SPECIFICATION A method and a system for building up an ice store The present invention relates to a method of building up and utilizing a socalled ice store for accumulation of cold. In many cooling installations the need for cooling capacity is changing considerably, typically in connection with a process cooling during the daytime and an entirely lacking or drastically reduced cooling during the night.The associated refrigeration system should hereby principally have a capacity as required during the periods of high cooling demands, but it is already known that with the use of an ice store it is possible to use an underdimensioned and thus relatively cheap refrigeration system; this system may be in constant operation, viz. for building up the ice store during the periods with no or low cooling demands, while its capacity during the other periods may be supplemented by cold derived from the ice store, also called an ice bank.
The conventional ice stores are materially made as a water container, in which -is mounted a tube battery, which consists of a large number of closely juxtaposed tubes and constitutes the evaporator of the refrigeration system. When the ice store is to be built up the water in the container is frozen on the outside of the tubes, and the cold energy thus bound may later be drawn off the ice store by letting the water to be cooled pass along the ice on the tubes, whereby the ice is gradually melted.

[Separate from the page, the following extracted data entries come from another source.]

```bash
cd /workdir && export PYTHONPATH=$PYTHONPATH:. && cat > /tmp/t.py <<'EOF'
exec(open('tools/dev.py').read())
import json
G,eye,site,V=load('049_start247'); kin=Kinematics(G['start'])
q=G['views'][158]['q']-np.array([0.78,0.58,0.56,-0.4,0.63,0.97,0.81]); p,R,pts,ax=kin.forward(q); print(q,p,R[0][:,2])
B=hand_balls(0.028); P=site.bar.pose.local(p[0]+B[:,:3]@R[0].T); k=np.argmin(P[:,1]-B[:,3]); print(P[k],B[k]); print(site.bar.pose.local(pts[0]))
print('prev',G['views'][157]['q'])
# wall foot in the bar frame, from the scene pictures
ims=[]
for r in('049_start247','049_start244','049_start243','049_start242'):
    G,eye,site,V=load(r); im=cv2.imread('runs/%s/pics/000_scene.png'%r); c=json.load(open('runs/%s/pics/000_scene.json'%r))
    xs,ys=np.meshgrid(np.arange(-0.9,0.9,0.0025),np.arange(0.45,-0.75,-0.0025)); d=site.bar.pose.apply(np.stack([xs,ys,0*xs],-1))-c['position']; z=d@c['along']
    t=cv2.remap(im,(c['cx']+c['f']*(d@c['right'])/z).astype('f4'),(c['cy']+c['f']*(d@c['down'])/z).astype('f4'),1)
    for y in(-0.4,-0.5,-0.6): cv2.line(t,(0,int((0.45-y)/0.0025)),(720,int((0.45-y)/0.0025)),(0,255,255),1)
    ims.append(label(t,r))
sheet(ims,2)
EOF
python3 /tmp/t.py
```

These freezing-on systems are, for a given capacity, very voluminous. The evaporator tubes should have a rather large diameter for being effective with respect to the build up of a reasonable volume of ice, and this in connection with the rather high total length of the tubing accounts for the fact that the effective ice space inside the container is considerably smaller than the volume of the container. It is also important that the layer of ice on the single, parallel tubes should not be so thick as to freeze together with the ice layers of the neighbouring tubes, as this would jeopardize the free flow of thawing water through the container, and even in optimally iced condition the container will thus hoid a considerable inactive volume of water between the various ice carrying tubes.
As far as the refrigeration system is concerned it is characteristic that the operation of the long and thick evaporator tube requires a large and therewith expensive charge of refrigerant, and for the formation of a reasonably thick ice layer on the tube the evaporator temperature should be considerably below 0 C, e.g. - 5 to - 10"C, this being uneco- nomical from a refrigeration point of view, when the freezing itself can be effected by a temperature close to zero.
It is the purpose of the invention to provide a method, whereby the ice store may be built up and used in a more advantageous manner, even with the use of a relatively simple ice store structure, at least when large cooling capacities are considered.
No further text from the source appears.